On the Operative Mechanism of Hole Assisted Negative Charge Motion in Ground States of Radical-anion Molecular Wires
C. Franco, P. Mayorga Burrezo, V. Lloveras, R. Caballero, I. Alcón, S. Bromley, M. Mas-Torrent, F. Langa, J.T. López Navarrete, C. Rovira, J. Casado, J. Veciana. J. Am. Chem. Soc. 2017, 139, 686−692. DOI: 10.1021/jacs.6b08649
Operating mechanisms for unimolecular electron transfer/transport in the ground state of radical-anion mixed-valence derivatives occurring between their terminal perchlorotriphenylmethyl/ide groups through thiophene-vinylene oligomers that act as conjugated wires of increasing length up to 53 Å have been determined.

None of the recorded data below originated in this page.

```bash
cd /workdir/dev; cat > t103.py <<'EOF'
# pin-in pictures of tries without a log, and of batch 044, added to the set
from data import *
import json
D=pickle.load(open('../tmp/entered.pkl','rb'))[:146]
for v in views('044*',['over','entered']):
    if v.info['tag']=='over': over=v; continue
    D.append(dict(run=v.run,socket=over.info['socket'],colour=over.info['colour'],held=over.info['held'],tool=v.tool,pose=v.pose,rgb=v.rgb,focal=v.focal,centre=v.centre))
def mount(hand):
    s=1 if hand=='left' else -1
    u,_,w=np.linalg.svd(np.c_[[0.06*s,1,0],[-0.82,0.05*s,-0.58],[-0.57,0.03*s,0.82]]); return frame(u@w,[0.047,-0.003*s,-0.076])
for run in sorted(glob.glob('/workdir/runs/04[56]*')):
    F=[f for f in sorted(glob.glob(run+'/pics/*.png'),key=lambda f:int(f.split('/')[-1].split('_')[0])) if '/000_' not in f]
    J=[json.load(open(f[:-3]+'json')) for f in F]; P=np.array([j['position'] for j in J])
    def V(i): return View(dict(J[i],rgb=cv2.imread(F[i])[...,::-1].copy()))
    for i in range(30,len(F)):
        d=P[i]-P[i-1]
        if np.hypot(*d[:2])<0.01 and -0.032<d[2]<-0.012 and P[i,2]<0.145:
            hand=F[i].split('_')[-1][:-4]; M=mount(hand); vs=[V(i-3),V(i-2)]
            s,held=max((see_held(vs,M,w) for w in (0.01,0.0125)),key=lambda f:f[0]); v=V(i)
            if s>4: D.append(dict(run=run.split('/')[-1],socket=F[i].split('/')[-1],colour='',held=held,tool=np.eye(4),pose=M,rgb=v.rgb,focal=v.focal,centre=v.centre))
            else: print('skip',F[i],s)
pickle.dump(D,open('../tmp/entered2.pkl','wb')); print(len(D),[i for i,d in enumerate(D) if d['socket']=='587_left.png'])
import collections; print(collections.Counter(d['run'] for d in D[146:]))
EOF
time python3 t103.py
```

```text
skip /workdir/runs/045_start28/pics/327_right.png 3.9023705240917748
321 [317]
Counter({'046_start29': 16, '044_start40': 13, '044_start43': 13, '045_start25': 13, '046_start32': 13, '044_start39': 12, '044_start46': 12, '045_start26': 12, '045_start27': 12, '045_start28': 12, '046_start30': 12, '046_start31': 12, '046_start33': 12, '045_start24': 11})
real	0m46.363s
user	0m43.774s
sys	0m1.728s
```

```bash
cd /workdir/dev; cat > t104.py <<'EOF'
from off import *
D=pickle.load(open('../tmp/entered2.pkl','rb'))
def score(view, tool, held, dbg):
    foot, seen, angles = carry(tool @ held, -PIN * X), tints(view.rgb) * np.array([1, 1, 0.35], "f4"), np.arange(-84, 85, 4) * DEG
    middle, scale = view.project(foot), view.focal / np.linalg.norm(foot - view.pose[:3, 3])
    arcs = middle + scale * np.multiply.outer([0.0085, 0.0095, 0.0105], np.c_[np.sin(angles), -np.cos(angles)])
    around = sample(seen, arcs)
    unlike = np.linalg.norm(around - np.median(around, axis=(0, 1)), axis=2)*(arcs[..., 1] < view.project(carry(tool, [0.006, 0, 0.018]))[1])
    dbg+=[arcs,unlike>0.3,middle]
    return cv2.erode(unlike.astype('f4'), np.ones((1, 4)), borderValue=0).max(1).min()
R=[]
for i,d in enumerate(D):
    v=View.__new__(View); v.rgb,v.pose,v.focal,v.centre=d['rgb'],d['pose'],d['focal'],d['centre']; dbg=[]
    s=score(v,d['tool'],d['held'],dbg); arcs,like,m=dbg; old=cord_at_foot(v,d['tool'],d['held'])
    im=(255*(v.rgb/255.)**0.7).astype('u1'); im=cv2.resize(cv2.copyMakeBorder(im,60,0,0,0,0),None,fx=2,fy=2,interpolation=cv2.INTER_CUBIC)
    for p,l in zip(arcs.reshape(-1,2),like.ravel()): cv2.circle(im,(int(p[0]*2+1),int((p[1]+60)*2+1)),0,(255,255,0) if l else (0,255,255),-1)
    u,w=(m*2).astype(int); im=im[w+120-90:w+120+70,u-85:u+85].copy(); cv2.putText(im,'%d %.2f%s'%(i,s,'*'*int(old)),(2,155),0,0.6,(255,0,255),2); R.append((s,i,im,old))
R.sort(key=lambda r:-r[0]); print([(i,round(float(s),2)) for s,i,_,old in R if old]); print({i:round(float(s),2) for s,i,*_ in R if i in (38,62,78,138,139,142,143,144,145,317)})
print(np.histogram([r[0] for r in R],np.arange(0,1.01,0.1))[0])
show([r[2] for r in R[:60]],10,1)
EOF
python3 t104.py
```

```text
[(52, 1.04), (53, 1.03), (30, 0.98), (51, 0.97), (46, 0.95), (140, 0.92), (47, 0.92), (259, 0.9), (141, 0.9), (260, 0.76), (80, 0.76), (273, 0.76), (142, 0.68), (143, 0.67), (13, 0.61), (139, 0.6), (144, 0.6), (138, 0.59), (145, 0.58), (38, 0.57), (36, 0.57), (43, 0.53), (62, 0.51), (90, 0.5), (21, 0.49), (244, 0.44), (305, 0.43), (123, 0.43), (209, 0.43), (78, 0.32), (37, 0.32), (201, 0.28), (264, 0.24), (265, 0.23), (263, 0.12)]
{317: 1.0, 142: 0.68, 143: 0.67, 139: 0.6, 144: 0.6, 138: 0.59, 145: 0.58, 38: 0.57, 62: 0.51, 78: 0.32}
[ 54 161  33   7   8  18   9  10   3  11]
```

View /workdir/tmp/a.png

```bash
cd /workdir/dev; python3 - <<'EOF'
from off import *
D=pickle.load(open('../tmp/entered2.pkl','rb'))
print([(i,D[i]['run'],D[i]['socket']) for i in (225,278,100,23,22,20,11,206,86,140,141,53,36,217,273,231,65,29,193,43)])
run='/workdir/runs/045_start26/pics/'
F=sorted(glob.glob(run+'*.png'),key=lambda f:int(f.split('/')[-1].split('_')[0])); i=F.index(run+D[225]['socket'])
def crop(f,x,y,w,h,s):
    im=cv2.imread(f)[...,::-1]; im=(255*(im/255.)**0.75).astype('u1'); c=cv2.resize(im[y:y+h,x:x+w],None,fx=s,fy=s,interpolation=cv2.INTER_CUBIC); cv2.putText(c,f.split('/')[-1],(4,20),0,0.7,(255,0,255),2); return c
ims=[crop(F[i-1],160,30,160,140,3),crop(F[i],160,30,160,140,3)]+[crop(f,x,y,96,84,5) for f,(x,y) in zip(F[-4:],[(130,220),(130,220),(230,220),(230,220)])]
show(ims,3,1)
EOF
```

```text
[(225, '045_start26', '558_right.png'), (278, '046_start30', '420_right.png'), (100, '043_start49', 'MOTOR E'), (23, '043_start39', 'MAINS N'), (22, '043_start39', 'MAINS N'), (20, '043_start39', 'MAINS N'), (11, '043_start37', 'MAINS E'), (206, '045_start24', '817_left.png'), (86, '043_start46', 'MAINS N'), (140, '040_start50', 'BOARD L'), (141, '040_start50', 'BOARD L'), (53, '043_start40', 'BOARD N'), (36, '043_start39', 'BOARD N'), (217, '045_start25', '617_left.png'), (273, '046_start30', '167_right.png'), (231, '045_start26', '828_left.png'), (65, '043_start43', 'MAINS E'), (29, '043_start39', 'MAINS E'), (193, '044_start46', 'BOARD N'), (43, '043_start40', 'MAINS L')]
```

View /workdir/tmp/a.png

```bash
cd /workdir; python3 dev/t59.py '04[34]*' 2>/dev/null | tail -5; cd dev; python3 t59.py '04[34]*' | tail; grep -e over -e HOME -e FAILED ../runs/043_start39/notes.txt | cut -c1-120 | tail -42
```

The unique finding is that the net transport of the electron in the larger molecular wires is initiated by an electron-hole dissociation intermediated by hole delocalization (conformationally assisted and thermally dependent) forming mobile polaronic states in the bridge that terminate by an electron-hole recombination at the other wire extreme. On the contrary for the shorter radical-anions our results suggest that a flickering resonance mechanism which is intermediate between hopping and superexchange is the operative one. We support these mechanistic interpretations by applying the pertinent biased kinetic models of the charge/spin exchange rates determined by electron paramagnetic resonance and by molecular structural level information obtained from UV-Vis and Raman spectroscopies and by quantum chemical modelling.